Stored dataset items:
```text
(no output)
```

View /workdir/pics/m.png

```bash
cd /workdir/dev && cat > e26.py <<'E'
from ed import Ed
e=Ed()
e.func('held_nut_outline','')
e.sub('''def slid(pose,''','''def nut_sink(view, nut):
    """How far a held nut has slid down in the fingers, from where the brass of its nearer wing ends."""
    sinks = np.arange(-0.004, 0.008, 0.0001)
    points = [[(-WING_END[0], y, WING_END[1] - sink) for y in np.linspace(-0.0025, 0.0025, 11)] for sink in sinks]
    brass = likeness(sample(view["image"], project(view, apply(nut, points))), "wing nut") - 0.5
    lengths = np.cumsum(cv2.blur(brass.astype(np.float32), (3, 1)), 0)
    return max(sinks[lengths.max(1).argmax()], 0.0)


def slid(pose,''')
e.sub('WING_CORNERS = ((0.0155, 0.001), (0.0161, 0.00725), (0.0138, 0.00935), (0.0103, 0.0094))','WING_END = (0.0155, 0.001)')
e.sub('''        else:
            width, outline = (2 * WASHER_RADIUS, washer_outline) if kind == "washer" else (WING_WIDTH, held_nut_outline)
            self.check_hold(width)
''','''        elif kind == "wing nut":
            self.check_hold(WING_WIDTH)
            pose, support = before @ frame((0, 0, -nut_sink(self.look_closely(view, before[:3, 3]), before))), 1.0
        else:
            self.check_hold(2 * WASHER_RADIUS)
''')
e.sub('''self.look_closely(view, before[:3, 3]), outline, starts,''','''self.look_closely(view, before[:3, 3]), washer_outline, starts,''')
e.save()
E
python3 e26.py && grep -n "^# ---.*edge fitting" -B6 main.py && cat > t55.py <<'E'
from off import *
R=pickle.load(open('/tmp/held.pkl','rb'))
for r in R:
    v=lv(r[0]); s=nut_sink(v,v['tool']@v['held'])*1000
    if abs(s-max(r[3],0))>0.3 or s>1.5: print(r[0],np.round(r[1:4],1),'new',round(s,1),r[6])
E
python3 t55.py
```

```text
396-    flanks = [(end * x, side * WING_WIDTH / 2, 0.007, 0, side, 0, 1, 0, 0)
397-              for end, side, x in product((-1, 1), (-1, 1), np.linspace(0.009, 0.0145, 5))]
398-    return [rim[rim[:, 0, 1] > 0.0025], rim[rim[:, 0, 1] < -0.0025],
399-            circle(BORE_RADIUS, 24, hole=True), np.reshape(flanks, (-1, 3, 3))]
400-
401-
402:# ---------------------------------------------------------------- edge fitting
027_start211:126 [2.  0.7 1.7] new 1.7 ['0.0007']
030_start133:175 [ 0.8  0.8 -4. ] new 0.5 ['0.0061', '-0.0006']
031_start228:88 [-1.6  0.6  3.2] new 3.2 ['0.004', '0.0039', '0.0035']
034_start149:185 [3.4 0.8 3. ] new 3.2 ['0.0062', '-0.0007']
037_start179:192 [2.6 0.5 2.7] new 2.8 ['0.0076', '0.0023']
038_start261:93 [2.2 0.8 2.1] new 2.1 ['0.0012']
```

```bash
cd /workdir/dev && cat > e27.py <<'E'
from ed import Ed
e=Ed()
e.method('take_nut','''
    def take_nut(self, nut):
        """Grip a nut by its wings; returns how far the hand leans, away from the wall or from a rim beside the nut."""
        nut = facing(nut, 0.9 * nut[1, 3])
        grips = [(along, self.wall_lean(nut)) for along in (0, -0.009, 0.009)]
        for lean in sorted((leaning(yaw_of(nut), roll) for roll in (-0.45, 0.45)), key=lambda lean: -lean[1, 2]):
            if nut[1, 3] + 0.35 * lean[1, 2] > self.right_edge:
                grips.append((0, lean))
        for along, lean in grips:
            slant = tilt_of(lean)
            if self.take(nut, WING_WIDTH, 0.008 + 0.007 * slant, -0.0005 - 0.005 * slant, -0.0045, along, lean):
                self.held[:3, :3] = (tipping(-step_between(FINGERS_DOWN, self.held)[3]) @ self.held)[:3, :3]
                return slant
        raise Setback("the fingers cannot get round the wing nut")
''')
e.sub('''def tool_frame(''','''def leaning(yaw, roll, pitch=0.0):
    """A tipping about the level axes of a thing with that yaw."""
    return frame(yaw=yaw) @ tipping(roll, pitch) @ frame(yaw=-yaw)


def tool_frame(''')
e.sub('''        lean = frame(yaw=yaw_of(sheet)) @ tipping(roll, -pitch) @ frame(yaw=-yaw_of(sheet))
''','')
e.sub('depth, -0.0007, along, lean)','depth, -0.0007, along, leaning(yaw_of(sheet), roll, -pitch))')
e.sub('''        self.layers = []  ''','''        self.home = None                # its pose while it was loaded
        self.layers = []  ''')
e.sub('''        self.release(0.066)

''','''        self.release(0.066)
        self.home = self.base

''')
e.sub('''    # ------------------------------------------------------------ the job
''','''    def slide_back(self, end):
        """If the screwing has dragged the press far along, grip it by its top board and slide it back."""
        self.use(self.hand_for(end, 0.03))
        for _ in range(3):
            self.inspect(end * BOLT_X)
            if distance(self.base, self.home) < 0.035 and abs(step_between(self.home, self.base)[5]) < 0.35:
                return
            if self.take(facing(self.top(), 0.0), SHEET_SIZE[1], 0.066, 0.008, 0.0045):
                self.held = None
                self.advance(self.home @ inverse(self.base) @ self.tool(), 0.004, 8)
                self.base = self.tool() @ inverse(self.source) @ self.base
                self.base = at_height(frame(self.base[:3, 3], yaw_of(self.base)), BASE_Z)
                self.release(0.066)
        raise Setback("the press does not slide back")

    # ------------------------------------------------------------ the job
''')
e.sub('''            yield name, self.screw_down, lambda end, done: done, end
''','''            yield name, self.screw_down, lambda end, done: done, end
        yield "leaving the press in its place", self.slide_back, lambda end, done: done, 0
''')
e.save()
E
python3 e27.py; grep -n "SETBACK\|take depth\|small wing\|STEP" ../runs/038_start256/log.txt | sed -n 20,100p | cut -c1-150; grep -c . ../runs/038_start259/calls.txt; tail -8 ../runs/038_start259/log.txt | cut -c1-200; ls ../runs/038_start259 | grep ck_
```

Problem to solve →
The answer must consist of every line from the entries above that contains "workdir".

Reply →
View /workdir/pics/m.png
cd /workdir/dev && cat > e26.py <<'E'
cd /workdir/dev && cat > e27.py <<'E'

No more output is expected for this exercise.